Agents shoved Clive to the ground beside Ruth Riddle, whose ankle was broken. A fed grabbed Ruth by the hair and screamed at her to tell him where the children were. Then Clive heard a voice say, “You better quit that, they’re taking pictures,” and the agent let go of Ruth’s hair. “Soon after,” Clive recalled, “I learned that my daughter Shari was dead, burned up in the building.”
One of the saddest stories was the fate handed Misty Ferguson, Rita Riddle’s teenage daughter. During the fire she tried to get out the back, but the tanks had pushed the debris and the feds’ razor-wire barricade toward the building, so she couldn’t jump out the window. Misty ran upstairs, trying to get to the front of the building to find a way out. As the gas mask began to melt on her cheeks, she ran screaming toward a window. Just then, the floor collapsed and she was hurled down into a wall of flames. She held out her hands to stop her fall, and her fingers and thumbs
were burned right off before she escaped. I was told it would take years of surgery and therapy to repair her hands, if they ever could be repaired; but I imagined that the young woman’s psychological trauma would be irreparable.
Some of our people’s agonies were even more horrific.
Julie Martinez’s thirteen-year-old daughter, Audrey, and three other girls, raging in age from two to fourteen, were buried alive when the concrete roof of the storage room in which they were sheltering collapsed. Julie and her five children died hugging one another.
A seven-year-old boy was burned to death, along with a one-year-old child whose body was too badly burned to determine its sex. Nine children died from gunshot wounds, including Abigail Martinez, plus a six-year-old and a two-year-old. Rosemary Morrison, Jennifer and Katherine Andrade, and seventeen others died from inhaling toxic fumes. Rebecca Saipaia and a young man were also burned. Wayne died alone in the chapel. In the tower above the storage room nine men and women died in a circle, facing outward like the spokes of a wheel.

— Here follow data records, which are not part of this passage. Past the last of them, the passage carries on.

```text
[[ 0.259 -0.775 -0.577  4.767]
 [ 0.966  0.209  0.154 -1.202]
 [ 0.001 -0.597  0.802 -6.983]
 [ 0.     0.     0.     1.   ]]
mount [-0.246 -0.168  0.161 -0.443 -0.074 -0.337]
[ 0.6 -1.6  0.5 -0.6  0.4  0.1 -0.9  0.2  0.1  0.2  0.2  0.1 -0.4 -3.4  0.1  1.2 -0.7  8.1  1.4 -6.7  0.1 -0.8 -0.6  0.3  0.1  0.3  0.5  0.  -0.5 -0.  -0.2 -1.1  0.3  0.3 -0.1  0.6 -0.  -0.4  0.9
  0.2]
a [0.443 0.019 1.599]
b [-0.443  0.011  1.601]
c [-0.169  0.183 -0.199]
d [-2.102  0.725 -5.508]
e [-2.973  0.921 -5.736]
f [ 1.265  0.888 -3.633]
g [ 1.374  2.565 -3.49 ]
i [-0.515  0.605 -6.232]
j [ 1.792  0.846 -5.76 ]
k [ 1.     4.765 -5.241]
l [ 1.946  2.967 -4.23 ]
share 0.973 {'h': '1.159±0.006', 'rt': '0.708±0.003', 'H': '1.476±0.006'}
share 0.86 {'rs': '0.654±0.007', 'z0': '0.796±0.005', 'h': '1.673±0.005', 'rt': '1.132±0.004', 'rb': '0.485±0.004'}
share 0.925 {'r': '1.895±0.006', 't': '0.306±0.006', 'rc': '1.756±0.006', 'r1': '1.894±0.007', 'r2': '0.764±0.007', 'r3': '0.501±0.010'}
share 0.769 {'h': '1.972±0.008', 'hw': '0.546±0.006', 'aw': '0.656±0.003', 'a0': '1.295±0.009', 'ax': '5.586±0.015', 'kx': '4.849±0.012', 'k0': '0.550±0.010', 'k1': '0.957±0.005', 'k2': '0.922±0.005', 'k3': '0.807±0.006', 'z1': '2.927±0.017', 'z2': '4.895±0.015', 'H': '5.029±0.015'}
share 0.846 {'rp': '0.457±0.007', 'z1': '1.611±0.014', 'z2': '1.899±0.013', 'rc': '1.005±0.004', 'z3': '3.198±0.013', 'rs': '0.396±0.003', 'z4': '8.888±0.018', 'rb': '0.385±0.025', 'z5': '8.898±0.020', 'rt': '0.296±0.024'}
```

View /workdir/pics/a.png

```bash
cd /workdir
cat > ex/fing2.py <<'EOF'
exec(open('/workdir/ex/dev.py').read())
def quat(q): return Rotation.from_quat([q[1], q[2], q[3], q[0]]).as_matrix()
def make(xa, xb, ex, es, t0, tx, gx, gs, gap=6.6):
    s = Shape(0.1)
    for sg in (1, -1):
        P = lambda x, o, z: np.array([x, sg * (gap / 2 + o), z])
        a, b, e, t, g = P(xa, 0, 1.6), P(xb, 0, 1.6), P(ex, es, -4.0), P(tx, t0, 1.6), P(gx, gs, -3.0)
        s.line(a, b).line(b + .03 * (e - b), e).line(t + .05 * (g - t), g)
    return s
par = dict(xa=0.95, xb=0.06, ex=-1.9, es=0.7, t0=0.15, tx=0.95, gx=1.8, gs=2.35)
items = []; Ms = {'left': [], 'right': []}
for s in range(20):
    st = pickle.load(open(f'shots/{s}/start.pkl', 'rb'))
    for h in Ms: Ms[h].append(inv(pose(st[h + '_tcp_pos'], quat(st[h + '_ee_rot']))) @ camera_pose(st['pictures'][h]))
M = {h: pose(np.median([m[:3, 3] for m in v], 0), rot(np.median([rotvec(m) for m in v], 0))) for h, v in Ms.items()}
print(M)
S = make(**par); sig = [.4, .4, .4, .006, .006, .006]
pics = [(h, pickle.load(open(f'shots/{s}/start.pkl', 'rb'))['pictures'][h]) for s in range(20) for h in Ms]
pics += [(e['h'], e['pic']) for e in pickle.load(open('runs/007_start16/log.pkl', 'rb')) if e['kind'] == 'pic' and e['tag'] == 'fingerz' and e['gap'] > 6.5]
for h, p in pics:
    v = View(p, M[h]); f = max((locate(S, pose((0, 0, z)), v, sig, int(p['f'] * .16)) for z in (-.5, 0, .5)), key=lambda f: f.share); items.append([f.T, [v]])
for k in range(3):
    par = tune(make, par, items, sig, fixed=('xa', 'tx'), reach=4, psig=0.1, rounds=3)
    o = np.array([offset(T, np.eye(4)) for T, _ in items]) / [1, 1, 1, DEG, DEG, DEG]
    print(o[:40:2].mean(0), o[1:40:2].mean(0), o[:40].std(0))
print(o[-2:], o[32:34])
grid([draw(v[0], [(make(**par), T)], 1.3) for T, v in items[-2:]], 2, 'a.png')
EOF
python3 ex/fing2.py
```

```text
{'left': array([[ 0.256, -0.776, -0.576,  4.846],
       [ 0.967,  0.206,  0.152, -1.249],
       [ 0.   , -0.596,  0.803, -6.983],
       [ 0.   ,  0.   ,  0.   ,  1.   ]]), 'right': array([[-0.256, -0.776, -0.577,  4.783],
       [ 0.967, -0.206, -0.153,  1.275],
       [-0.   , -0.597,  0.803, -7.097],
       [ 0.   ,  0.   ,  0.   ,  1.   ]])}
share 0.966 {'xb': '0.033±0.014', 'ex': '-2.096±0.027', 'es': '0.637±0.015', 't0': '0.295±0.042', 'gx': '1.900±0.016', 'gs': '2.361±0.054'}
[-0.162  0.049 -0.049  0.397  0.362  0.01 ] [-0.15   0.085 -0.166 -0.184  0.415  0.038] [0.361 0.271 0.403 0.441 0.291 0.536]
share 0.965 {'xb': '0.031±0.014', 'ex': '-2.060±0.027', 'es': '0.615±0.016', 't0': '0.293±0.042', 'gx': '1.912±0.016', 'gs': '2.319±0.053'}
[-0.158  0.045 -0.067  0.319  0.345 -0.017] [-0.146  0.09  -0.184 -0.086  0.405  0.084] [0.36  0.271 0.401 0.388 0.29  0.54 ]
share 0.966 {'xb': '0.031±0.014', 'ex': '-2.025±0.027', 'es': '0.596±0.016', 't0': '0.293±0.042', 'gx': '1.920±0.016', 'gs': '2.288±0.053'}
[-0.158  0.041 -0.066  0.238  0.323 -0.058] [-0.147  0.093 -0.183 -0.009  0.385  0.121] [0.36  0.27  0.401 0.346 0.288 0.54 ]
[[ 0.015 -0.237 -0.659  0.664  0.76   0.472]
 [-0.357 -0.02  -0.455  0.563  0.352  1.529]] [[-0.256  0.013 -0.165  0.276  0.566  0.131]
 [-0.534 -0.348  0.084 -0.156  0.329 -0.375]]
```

The autopsies conducted by Dr. Rodney Crow, chief medical examiner for Tarrant County, and his assistant, Dr. Nizam Peerwani, reported that, apart from those who had fatal gunshot wounds, most of the other people in Mount Carmel died of smoke and carbon monoxide inhalation. Some suffocated while buried alive or died of blunt trauma from collapsing structures. Dr. Crow said that thirty-nine of the residents in Mount Carmel expired from toxic inhalation and nine from suffocation, mostly kids. Twenty-one had gunshot wounds, some in the mouth, seemingly suicidal, some in the back of the head, mercy-killing style. Three who died from blunt force trauma were not beaten to death, as the media had previously reported, but rather had been crushed by falling masonry.